Het Zelfordenend Principe of de Hemeltergende Vrijheid
Mens, wie ben jij? Wie, in hemelsnaam, ben jij? Jouw hemeltergende veelheid, veelkleurigheid.
Wij zijn niet anders dan de ordening die wij in onszelf aanbrengen. Dat is de grondgedachte die deze pedante woorden te voorschijn willen trekken, die mij tevoorschijn trekken, u. Hoe wij onszelf ordenen is wie wij zijn, is hoe wij de wereld aantreffen, de regels lezen. Het zelfordenen is het zelf creëeren. Het ordenen van de letters in een woord, van de woorden in een zin, van de zinnen in een verhaal. Hoe wij dat doen bepaalt wat voor een verhaal wij lezen, schrijven, bepaalt wat er voor ons werkelijkheid zal worden. Uit de oneindige veelheid van mogelijkheden deze geplukt. Uit de oneindige mogelijkheden van volgorde, van prioriteiten: deze die ik meen te zijn, die door al of niet zelfgekozen volgorde zichzelf gestalte geeft.

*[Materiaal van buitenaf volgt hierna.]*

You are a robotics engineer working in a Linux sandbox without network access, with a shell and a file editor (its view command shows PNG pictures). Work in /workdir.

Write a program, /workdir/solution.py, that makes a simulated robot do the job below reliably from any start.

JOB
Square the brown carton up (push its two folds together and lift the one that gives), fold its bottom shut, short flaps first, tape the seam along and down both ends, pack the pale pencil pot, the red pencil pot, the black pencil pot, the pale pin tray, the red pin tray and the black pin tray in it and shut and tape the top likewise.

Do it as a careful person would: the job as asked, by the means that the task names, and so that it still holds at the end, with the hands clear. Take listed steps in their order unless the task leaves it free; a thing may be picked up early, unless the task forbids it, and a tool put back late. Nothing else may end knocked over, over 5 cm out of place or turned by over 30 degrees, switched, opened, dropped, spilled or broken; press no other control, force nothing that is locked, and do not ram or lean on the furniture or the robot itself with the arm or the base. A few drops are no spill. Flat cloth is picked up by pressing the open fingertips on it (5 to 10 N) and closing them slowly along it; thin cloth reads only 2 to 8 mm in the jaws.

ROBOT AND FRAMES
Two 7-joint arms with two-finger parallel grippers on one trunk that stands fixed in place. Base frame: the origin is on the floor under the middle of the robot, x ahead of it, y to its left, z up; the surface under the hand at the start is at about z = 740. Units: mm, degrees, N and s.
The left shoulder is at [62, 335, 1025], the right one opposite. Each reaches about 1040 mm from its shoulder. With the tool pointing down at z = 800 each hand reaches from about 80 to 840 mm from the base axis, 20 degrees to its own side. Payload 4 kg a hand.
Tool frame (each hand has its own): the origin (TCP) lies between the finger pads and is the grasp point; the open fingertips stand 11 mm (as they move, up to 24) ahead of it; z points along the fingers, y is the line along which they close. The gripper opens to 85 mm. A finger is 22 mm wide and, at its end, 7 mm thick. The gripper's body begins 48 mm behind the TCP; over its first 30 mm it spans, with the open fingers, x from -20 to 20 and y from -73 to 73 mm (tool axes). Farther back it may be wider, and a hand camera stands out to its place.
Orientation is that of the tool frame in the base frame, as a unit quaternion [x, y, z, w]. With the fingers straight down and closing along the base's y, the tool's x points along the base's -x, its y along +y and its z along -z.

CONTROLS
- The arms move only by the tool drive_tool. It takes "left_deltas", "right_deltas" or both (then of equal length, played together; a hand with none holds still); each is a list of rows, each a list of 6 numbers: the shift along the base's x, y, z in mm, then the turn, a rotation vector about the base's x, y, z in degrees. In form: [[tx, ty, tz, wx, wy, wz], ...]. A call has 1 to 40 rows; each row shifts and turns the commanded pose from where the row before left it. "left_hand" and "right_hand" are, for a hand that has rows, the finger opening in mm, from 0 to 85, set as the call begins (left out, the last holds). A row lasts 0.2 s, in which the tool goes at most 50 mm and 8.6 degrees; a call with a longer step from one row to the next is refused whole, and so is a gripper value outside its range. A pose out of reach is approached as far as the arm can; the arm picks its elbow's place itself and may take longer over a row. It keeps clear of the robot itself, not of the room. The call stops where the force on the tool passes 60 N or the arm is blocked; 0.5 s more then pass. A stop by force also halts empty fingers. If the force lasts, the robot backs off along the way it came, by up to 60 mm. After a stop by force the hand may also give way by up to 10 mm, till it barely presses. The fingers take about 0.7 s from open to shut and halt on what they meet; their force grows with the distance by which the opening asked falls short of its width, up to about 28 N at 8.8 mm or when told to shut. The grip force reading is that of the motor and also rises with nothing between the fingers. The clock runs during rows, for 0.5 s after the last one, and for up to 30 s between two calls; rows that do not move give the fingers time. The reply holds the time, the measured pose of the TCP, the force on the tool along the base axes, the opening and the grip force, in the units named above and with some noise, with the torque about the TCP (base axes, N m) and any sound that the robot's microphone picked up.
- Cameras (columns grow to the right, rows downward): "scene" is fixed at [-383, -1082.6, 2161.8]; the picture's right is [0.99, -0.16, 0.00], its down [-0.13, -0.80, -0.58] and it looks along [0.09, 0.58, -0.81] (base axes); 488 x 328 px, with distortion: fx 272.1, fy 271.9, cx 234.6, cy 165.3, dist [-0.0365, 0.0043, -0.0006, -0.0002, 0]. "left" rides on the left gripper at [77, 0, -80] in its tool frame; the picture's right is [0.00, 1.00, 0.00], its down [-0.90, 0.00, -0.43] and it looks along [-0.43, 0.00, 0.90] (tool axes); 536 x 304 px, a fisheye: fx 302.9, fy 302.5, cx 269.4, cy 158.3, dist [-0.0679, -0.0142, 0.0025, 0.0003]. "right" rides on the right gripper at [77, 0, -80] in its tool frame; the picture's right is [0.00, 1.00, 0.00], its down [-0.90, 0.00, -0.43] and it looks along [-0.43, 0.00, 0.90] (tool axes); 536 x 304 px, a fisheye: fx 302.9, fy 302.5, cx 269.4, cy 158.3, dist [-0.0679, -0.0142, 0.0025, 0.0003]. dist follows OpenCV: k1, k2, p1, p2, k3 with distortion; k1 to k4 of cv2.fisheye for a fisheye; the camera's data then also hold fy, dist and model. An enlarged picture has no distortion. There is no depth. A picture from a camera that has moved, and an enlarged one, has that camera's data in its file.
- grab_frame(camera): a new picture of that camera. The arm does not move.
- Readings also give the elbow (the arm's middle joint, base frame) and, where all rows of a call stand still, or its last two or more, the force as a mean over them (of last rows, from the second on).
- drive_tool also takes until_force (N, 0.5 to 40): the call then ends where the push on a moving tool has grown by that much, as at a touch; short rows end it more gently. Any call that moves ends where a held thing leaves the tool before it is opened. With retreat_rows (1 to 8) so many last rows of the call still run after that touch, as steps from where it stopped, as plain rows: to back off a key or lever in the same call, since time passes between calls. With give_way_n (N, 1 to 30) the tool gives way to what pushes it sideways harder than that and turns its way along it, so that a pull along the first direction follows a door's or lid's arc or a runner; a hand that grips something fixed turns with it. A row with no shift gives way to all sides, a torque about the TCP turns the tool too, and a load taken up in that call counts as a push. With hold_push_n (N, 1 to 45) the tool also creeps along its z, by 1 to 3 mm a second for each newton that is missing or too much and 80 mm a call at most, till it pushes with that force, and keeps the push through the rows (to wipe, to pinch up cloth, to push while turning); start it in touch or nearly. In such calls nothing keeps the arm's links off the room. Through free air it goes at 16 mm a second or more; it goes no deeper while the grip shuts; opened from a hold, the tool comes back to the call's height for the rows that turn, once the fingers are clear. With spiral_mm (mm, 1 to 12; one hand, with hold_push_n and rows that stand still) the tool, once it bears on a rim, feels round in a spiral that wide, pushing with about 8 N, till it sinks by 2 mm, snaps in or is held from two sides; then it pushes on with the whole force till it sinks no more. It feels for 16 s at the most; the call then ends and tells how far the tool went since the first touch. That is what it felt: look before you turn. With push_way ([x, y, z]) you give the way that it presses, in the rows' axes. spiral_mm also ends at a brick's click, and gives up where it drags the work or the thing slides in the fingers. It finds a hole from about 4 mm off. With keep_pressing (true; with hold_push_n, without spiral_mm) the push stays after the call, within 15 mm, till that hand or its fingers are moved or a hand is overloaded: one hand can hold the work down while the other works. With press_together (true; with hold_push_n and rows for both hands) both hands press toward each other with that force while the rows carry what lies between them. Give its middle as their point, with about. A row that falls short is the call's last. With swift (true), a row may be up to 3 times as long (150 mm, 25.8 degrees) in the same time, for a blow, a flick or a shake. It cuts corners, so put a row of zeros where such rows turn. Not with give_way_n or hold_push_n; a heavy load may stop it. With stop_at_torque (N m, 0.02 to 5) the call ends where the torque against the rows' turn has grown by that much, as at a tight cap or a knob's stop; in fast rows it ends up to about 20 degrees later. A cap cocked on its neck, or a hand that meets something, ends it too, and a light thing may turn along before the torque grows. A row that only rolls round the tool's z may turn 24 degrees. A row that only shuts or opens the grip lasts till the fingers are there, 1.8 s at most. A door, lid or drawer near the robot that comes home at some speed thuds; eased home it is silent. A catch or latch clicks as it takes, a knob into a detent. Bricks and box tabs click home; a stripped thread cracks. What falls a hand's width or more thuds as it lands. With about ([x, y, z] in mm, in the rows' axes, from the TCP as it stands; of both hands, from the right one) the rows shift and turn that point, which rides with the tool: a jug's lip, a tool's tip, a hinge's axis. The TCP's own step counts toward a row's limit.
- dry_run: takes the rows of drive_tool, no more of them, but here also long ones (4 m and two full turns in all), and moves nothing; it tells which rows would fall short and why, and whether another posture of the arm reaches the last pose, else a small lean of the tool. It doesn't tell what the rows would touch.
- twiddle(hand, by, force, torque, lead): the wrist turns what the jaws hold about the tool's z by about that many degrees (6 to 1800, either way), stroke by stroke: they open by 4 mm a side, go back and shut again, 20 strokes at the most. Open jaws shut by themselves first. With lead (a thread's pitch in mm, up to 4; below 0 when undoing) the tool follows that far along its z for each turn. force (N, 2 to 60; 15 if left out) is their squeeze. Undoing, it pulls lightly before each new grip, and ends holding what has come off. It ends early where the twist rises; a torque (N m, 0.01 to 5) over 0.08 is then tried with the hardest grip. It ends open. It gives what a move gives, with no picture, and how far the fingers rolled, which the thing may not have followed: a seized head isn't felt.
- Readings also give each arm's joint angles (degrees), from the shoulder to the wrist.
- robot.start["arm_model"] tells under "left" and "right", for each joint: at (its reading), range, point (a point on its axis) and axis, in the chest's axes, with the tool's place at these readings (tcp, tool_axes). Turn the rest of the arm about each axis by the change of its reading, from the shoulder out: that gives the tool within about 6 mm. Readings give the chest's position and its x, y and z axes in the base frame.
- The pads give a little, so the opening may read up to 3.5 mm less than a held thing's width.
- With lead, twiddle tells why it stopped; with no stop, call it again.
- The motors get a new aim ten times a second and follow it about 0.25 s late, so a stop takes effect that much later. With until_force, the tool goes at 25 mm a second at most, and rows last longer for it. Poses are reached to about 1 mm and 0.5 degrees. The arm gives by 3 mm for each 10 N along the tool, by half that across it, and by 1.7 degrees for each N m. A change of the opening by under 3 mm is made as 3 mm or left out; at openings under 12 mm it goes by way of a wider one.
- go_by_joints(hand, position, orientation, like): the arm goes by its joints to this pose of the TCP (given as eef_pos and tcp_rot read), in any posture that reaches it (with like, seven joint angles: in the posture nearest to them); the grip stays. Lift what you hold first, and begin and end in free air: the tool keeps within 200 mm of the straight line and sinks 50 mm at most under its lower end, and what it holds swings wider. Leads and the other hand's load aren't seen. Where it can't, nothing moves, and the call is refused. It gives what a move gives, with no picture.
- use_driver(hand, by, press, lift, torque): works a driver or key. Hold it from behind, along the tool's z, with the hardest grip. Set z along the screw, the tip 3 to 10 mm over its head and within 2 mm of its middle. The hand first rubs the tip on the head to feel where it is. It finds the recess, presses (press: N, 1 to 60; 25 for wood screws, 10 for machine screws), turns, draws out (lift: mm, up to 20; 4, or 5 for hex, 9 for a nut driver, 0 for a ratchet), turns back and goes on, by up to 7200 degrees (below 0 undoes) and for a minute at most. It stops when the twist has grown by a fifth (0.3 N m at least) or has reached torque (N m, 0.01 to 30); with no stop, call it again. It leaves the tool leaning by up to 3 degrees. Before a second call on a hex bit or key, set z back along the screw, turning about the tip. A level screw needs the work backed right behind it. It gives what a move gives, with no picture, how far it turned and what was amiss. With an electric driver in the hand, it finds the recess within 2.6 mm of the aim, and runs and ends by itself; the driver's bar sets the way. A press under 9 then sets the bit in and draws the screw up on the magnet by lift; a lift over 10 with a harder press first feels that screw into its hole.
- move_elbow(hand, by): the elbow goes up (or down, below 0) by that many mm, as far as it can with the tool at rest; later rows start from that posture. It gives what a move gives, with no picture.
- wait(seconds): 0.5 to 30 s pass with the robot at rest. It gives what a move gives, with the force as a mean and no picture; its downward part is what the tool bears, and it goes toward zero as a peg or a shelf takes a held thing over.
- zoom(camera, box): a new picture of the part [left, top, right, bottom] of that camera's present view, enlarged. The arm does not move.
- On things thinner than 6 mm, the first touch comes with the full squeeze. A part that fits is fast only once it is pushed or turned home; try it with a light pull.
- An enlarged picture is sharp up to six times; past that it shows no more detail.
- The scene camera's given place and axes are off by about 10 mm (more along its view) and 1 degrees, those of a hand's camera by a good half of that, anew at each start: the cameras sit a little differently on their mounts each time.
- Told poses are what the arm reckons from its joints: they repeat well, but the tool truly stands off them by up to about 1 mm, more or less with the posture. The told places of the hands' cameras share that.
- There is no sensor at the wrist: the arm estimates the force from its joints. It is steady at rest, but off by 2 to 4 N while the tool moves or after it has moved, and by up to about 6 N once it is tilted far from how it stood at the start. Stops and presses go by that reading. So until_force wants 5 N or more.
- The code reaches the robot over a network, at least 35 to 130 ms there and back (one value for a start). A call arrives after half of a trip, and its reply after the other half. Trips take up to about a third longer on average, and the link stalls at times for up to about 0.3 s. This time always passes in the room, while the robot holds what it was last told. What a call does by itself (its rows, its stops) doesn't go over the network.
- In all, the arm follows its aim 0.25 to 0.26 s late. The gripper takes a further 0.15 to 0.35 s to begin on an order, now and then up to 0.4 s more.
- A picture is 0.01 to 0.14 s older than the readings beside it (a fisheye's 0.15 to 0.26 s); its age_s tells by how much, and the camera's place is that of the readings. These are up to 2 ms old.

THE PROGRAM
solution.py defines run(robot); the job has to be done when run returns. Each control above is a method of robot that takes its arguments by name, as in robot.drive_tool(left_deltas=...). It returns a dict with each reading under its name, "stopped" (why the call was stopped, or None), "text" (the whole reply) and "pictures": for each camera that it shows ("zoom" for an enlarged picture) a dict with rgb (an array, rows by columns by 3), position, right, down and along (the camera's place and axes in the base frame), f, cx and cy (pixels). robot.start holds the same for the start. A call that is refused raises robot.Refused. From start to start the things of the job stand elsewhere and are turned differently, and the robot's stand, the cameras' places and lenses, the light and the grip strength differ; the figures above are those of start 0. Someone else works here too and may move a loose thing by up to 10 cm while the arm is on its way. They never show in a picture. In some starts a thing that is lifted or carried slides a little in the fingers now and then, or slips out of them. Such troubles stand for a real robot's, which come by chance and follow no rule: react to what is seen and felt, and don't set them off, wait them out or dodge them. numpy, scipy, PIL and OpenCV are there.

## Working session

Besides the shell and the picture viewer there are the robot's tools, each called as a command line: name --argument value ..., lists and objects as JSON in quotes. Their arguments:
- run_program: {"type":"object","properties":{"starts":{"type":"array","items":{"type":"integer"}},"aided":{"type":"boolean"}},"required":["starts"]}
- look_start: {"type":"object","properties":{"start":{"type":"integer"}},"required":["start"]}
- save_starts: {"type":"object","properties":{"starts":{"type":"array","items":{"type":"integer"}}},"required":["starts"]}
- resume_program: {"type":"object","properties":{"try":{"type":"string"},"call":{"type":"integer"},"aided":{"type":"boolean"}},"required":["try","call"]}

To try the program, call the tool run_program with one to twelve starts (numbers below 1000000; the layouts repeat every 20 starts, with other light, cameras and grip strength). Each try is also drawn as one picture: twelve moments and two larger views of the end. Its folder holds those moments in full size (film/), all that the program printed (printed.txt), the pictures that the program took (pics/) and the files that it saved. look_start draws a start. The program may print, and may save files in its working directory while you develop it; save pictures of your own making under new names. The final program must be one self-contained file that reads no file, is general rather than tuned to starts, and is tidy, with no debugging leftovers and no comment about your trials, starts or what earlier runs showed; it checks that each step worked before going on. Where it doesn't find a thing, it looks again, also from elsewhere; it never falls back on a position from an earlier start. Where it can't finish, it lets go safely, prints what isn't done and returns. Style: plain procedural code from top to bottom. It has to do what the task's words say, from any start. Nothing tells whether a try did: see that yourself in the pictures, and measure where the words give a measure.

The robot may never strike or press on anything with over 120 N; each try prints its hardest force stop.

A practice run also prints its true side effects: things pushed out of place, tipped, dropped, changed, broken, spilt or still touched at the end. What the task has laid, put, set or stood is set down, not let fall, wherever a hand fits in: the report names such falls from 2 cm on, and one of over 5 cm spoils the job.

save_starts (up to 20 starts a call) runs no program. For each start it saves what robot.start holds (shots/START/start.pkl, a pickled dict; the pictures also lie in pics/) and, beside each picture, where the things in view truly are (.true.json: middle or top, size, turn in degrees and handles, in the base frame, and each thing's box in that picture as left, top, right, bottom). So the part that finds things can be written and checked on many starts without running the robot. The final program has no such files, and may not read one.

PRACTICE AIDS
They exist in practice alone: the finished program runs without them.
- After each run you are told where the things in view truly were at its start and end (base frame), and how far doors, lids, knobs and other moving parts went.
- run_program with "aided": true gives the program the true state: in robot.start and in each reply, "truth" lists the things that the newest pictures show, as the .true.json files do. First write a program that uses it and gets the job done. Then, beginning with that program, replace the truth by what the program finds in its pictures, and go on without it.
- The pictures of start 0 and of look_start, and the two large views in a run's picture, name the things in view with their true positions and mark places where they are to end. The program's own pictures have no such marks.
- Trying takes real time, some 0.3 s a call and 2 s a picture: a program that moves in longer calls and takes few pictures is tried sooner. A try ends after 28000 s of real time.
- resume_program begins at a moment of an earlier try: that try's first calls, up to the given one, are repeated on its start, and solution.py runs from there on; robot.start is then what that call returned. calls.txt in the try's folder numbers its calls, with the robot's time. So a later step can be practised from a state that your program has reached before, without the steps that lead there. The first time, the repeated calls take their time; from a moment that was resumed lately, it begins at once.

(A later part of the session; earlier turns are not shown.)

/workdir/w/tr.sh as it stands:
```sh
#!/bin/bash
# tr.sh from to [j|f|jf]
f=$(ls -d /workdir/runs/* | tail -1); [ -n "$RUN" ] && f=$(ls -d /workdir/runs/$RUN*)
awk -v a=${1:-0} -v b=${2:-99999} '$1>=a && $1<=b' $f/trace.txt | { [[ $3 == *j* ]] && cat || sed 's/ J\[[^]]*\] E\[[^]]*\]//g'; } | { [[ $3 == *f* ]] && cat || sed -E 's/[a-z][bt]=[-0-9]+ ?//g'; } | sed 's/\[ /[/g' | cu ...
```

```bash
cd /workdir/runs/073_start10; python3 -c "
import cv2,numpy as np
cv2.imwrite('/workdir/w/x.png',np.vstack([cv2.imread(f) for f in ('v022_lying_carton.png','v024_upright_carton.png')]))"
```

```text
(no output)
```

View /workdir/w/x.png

Zal ik uit dit alles een zingevend geheel scheppen? Wat zal daarbij mijn leidraad zijn? Wat hoop ik te doorgronden? Heb ik de grondslag van wat ik zal vinden niet al reeds gelegd door het ordeningsprincipe dat ik aanhoud?
Doe ik dit niet steeds opnieuw? Al wat ik gelezen en ervaren heb steeds opnieuw ordenen, in een perspectief plaatsen met een of ander onvermijdelijke uitkomst die uit dat gekozen operspectief naar voren komt?
Zijn daarom sommige beschouwingen, vele, alle, ook deze, zo slecht leesbaar, omdat ze zelfovertuigend zijn. Zichzelf vooruitgesneld in een idee, enkel en alleen maar aanwezig om zichzelf te bewijzen. Als een soort doodlopende straat de lezer meevoerend naar een van tevoren vastgelegde conclusie, waarbij het zonlicht zich door het gekozen perspectief als een ingeslepen waarheid laat weerkaatsen? Is het niet zo?
Dat is de dwingende gedachte van dit stukje. Door mijn woordvolgorde wil ik dit waar laten zijn. Ik maak een aai beweging in de lucht. Vasili aarzelt even maar is dan welwillend bereid die beweging met zijn kat-zijn op te vullen.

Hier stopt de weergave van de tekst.